Of course I would hope that none of us have ever behaved like that, worked with anyone like that or known any fellow headteachers who have behaved like that. So, if we know what we don’t want – or recognise in ourselves what not to do – what should we be doing and, what is more important, what do we hope that the review will find out and confirm about effective leaders?
Leading change
It seems to me that motivating colleagues to change is the most radical challenge to face headteachers and school leaders. To do this well, there are several ‘styles’ of leadership that should be more successful, including:
- sympathy towards the ideas of others
- appreciation of others’ points of view
- approachability
- the ability to deal with problems quickly and effectively
- the ability to inspire trust and confidence
- tolerance of a whole range of ideas
- tact
- a willingness to praise and be seen to praise
- humour
- the quality of being a good listener
- the ability to cope with opposition and unpopularity as well as with support and encouragement
- knowing when to pressurise and when to stand back
- the capacity to be fair and just
- the ability to coach, guide, cajole and take decisions.
Good leaders are everywhere
There is no existing single definition of good leadership and the DfES review will have difficulties in creating one. But its findings should be able to influence the debate on what is and is not effective at a level that is both useful and enlightening.
Without strong leadership and a sense of direction, schools will be unable to continue to raise standards. Leithwood et al (1999) in Changing Leadership for Changing Times (University of Toronto, Canada) takes the concept of leadership a stage further: ‘We are coming to believe that leaders are those people who “walk ahead”, people who are genuinely committed to deep change in themselves and in their organisations. They lead through developing new skills, capabilities and understandings. And they come from many places within the organisations’ (my italics).

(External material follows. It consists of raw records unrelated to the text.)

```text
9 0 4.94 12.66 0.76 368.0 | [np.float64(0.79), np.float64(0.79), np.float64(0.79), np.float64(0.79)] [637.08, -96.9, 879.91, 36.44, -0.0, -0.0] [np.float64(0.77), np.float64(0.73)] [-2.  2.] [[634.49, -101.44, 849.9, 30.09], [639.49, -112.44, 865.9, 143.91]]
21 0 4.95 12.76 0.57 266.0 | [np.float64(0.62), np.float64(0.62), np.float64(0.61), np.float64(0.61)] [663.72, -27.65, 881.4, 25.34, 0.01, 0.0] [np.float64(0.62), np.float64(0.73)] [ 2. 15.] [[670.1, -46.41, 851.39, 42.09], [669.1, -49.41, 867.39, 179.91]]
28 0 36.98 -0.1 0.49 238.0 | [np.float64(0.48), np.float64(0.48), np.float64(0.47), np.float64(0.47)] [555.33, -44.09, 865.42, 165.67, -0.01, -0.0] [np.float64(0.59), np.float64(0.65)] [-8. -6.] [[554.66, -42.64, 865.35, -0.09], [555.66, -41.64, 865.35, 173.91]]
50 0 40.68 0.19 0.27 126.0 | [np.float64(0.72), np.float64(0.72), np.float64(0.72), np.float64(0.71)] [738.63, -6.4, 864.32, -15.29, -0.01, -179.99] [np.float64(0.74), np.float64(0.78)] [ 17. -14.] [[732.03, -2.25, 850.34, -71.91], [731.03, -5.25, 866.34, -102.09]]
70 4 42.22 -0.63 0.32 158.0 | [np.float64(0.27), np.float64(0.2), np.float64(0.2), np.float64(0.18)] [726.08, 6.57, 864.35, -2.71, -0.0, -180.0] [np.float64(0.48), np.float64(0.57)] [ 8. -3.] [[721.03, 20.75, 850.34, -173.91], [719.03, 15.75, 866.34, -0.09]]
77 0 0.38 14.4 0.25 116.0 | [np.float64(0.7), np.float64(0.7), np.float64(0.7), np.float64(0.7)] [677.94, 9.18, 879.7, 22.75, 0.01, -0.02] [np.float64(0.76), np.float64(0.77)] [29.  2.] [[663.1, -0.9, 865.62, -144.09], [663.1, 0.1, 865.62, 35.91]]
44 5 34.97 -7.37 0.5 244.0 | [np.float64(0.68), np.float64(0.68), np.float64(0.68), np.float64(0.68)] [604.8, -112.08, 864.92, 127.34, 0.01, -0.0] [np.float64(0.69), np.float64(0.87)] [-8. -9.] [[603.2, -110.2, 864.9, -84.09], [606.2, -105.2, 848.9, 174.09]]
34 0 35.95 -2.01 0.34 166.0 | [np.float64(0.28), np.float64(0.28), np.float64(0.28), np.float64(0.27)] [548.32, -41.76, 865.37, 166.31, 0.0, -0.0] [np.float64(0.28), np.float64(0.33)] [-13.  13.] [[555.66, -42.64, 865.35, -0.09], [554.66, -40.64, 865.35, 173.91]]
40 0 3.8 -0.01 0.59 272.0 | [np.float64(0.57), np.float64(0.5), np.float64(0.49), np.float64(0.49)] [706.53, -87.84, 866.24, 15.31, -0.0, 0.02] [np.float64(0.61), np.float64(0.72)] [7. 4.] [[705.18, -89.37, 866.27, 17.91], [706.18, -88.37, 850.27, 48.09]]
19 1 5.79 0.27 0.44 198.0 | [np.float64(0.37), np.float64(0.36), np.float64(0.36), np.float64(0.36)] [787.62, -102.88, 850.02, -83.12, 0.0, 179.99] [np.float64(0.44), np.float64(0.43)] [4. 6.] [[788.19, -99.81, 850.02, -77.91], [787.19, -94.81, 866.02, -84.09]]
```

These pearls of wisdom imply that there are many potential leaders in schools and that we should be looking for them, building their leadership qualities and using them to help us raise standards. We should all be concerned about how to share leadership, rather than how to hold on to it as the sole source of power and change.
I want to end with Ofsted because, in common with us all, it has a commitment to raising standards. Leadership, it suggests, is about:
- creating and securing a commitment to a clear vision
- managing change so as to improve the school
- building a high-performing team
- inspiring, motivating and influencing staff
- leading by example and taking responsibility.
Whatever leadership style is suggested, it must move away from top-down decision making, not stifle creativity and innovation and certainly not be afraid of change. School leaders now have to work with many different agencies. This increases the importance of sharing views and developing an ethos where a variety of colleagues can work together to solve problems and where decisions are taken and change managed by consensus and democracy rather than autocracy.